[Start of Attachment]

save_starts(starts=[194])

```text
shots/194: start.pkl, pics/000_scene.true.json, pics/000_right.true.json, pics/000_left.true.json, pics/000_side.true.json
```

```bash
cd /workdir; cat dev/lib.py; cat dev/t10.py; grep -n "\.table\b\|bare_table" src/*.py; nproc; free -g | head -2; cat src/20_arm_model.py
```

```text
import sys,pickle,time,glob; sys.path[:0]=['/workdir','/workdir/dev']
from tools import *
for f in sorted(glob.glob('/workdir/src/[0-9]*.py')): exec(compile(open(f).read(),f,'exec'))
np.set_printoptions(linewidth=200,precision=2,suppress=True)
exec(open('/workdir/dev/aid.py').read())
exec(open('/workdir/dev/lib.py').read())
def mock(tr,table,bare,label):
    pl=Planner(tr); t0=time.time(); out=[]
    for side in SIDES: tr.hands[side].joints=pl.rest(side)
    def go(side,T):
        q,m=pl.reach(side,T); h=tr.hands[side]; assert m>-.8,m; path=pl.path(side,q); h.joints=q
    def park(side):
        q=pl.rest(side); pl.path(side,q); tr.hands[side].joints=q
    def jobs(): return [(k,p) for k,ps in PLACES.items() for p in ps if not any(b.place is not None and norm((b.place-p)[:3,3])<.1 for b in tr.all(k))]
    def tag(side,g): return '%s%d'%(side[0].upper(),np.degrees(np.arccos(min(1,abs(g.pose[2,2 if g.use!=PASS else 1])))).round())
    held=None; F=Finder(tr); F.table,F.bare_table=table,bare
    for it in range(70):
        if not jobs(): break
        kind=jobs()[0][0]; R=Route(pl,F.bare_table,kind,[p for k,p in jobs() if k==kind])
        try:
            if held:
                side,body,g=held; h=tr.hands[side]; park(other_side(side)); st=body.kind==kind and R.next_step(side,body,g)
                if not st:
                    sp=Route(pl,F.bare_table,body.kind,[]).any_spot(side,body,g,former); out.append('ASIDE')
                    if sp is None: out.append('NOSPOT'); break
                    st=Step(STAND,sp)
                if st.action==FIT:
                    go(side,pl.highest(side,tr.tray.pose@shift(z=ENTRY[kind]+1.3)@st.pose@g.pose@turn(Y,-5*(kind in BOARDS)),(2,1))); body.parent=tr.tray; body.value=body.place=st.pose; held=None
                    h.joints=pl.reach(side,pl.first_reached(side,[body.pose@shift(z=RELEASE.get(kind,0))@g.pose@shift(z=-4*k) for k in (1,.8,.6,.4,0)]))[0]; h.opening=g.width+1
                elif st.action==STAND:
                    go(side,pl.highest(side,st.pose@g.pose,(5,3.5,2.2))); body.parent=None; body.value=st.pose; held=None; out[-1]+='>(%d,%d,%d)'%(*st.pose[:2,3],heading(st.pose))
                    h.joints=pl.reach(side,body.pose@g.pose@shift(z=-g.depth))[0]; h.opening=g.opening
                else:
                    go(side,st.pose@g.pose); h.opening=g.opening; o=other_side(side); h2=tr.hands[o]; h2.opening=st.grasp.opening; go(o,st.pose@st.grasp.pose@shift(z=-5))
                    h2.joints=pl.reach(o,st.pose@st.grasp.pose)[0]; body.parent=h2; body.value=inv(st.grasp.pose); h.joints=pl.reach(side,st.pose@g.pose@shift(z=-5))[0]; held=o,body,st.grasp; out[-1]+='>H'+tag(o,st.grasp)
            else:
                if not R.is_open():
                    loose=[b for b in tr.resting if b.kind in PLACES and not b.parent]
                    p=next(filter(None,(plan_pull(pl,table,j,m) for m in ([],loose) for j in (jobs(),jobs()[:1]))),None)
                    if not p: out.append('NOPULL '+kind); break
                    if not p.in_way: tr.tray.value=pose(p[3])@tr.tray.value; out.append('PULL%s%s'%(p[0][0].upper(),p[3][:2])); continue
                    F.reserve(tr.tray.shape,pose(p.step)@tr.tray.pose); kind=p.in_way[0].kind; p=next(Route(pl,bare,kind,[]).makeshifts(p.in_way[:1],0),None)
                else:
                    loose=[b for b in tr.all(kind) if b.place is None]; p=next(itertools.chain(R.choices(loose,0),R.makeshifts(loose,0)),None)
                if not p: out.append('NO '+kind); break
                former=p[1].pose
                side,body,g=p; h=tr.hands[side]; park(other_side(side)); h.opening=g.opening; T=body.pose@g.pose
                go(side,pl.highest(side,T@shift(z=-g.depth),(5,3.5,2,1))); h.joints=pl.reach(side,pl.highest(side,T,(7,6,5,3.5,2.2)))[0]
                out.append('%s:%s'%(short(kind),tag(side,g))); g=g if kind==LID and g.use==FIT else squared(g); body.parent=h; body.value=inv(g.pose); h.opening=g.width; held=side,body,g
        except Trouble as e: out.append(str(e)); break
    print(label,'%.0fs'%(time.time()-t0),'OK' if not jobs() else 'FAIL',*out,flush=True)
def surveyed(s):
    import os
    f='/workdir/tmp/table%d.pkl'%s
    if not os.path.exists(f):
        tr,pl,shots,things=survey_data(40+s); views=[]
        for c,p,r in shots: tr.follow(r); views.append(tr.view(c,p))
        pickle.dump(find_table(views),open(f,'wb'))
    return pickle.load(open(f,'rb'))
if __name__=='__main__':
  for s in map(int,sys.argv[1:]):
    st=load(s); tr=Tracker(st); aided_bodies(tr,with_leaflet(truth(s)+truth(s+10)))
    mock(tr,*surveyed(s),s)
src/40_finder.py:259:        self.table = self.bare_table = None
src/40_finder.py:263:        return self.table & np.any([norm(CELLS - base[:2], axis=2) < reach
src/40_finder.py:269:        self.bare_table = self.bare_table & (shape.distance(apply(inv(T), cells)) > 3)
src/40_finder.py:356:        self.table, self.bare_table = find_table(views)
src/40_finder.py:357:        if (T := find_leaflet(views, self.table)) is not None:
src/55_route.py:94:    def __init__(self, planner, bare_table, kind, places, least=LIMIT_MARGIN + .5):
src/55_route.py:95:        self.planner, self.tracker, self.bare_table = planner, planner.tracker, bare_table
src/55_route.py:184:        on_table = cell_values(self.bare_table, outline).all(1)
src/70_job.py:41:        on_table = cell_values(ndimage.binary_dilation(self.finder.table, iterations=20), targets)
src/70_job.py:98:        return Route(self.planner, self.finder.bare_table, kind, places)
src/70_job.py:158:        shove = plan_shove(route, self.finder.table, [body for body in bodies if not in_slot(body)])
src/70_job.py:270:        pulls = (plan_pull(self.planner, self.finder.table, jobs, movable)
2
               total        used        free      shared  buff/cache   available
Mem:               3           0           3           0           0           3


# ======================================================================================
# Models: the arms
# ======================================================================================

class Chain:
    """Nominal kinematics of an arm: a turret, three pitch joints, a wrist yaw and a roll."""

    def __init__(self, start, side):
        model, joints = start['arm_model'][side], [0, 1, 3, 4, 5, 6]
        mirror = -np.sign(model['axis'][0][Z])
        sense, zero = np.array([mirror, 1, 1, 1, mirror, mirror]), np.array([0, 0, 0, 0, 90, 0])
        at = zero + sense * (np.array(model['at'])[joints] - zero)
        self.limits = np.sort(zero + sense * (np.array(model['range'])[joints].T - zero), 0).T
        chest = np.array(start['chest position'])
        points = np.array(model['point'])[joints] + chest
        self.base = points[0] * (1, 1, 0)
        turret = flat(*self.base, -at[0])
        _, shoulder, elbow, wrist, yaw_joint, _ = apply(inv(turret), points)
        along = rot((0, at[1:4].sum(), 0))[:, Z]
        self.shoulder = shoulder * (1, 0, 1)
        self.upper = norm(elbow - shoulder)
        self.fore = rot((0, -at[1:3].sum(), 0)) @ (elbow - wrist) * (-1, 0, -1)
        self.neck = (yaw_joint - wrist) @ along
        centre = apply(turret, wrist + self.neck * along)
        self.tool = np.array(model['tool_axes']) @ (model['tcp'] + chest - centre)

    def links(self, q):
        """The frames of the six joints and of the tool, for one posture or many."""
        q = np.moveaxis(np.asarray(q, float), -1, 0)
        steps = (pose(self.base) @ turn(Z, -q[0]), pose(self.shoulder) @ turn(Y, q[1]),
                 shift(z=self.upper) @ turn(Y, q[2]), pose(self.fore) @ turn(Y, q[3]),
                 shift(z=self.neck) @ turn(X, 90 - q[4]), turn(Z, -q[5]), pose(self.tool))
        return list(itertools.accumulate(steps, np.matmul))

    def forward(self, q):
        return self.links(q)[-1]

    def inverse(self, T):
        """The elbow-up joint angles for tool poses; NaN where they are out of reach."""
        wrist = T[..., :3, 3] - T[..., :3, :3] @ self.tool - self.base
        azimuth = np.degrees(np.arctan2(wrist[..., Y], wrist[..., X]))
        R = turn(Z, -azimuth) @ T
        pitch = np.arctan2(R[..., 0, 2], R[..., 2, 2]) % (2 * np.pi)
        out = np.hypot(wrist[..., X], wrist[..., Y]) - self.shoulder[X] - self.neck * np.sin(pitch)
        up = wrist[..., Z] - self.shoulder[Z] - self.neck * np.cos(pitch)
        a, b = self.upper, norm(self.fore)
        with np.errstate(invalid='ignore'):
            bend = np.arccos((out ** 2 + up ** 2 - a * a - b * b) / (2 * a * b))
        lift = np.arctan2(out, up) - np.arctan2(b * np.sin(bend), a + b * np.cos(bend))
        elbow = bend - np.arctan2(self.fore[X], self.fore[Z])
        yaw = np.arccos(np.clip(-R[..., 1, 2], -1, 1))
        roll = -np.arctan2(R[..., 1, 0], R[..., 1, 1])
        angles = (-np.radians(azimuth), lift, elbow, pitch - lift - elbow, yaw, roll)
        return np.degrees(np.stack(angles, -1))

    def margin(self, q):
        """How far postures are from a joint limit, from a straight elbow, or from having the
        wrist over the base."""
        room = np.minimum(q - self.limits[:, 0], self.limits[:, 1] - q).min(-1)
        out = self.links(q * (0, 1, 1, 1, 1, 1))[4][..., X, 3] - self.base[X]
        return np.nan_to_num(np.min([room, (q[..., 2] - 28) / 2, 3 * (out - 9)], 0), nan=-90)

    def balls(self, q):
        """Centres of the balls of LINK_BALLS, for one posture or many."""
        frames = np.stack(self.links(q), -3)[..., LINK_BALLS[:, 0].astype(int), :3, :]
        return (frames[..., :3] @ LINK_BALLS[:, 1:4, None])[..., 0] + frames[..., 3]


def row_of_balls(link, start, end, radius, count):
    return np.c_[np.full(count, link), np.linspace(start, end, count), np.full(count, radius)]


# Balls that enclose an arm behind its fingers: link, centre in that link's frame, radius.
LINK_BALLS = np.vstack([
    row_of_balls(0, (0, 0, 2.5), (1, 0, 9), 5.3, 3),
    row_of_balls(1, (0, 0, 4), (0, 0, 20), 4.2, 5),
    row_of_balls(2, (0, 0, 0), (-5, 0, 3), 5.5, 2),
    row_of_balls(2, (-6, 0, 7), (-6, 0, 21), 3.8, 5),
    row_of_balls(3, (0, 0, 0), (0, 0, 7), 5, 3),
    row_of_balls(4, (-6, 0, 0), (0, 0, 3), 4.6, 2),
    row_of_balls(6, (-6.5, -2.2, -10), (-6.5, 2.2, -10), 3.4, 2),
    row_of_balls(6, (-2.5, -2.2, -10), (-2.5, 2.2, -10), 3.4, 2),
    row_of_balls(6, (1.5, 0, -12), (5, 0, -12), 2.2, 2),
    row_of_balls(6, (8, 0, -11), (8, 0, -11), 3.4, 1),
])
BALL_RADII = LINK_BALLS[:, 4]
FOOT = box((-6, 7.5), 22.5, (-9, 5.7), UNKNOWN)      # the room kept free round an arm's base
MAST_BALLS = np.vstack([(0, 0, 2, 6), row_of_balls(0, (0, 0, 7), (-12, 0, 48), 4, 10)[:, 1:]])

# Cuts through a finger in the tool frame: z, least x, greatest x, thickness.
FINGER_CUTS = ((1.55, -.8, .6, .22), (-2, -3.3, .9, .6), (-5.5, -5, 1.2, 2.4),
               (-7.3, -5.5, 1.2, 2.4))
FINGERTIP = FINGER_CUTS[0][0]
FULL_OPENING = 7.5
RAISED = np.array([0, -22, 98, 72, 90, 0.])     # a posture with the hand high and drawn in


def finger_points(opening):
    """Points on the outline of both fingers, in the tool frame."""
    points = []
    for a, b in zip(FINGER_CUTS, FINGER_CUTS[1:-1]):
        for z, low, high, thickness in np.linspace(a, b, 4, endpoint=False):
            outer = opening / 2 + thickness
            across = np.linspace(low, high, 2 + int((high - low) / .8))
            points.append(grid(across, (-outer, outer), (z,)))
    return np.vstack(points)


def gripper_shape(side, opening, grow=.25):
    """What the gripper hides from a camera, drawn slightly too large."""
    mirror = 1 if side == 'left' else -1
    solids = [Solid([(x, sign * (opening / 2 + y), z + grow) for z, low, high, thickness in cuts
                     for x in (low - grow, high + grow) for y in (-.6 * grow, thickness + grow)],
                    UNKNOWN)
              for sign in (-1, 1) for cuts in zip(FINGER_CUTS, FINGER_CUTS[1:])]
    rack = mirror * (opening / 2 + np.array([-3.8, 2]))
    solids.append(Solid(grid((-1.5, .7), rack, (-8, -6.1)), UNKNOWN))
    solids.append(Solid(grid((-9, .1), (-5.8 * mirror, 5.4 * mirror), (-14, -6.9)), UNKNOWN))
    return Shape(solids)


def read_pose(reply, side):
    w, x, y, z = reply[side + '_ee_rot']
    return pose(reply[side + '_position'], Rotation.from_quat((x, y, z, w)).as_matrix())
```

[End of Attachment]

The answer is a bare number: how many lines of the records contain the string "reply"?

3